When a victim brings a lawsuit for personal injuries or the death of a family member, the claim is for monetary compensation. If the lawsuit is successful at trial, the jury or judge awards a lump sum as damages and the legal system enters a judgment against the at-fault party for payment of the amount awarded all at one time. For this reason, when personal injury or wrongful death claims are settled out-of-court or before trial, they are traditionally settled for a lump sum payment. In the 1970s and 1980s, insurers began proposing (and claimants began accepting in some cases) that personal injury and wrongful death claims be settled through periodic annuity payments to the victim rather than a lump sum payment. This method of settling a claim, using a specific type of annuity, was termed a ‘structured settlement.’
An understanding of the tax treatment of personal injury and wrongful death settlements is essential to understanding the mechanism of structured settlements. The United States Code Title 26 § 104, “Compensation for injuries or sickness”, provides: “…Except in the case of amounts attributable to (and not in excess of) deductions allowed under section 213 (relating to medical, etc., expenses) for any prior taxable year, gross income does not include…(2) the amount of any damages (other than punitive damages) received (whether by suit or agreement and whether as lump sums or as periodic payments) on account of personal physical injuries or physical sickness…” (US Code, Cornell University Law School; http://www.law.cornell.edu/uscode/html/uscode26/usc_sec_26_00000104—-000-.html)

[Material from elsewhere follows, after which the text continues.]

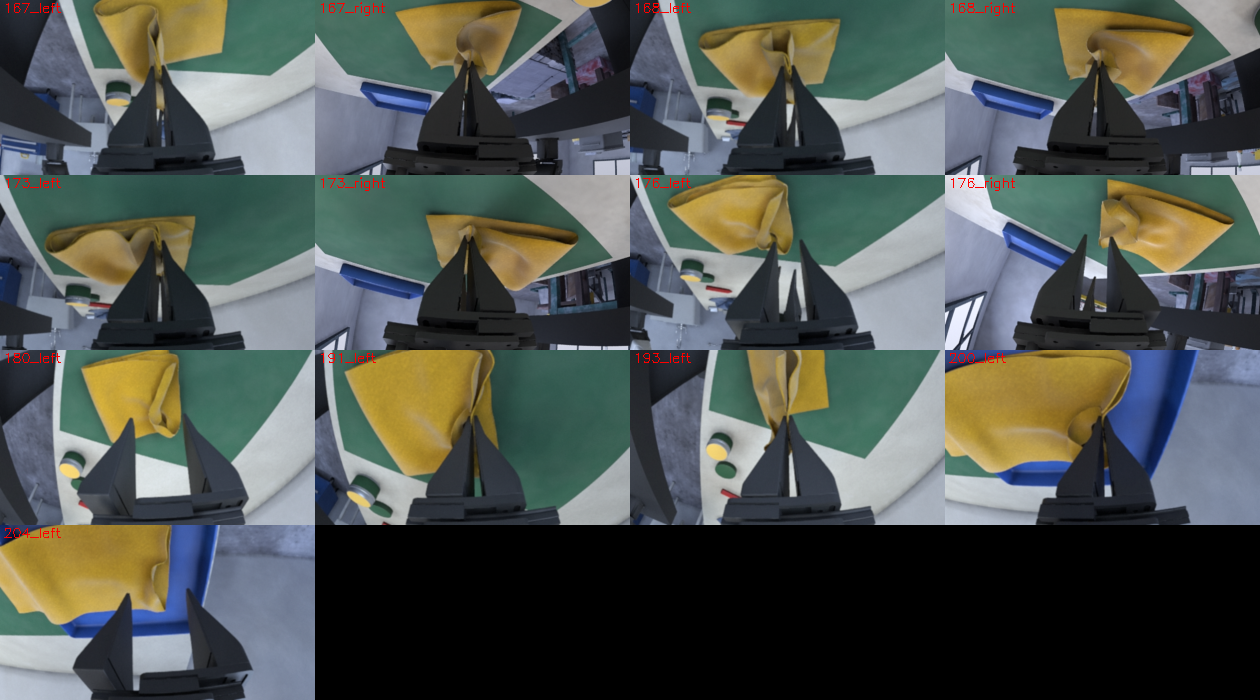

There are exceptions to this rule as when the award is itemized and the itemization includes an amount for lost wages or when pre-or post- judgment interest is added to an award. However, interest, dividends or gains that are earned from investing a personal injury or wrongful death settlement are taxable income. Thus, if a lump sum settlement is invested to provide living or care expenses for someone who has been injured or the family of a deceased victim, the amount that the settlement earns will be taxed as income. A special form of settlement was devised and blessed by the IRS to meet this concern. This special form came to be referred to as a ‘structured settlement’.
In this form, the liability insurer buys a structured settlement annuity from another insurer to provide periodic payments to the injured victim or family of the deceased. The annuity’s payments are not taxable because they are periodic payments under § 104. However, because there is the purchase of an annuity, the injured victim or family of the deceased gets some of the benefit of the investment gain on the amount paid by the liability insurer without having to pay income tax on this benefit. There are specific requirements for this type of annuity to be non-taxable under§ 104, such as that the ‘owner’ of the annuity cannot be the victim and that the annuity cannot be transferrable or contain a right to change the amount or frequency of payments.
It is now commonplace for an insurer to propose that all or part of a personal injury or wrongful death settlement be a ‘structured settlement.’ Such a proposal should also contain a lump sum cash alternative for settlement. The decision about whether to accept a ‘structured settlement’ should be entirely the victim’s or family’s, not the insurer’s.
A number of factors should be considered in making this decision. Structured settlements lack the flexibility of a lump sum settlement. If future financial needs change, it is difficult if not impossible to change the amount or frequency of payments of a structured settlement. Certain firms advertise that they will pay cash for structured settlements. These firms ‘buy’ the annuity payments at a huge discount which results in a huge loss for the injured victim and should be avoided. Therefore, if there’s a chance that a lump sum will be needed in the future, a structured settlement should be avoided.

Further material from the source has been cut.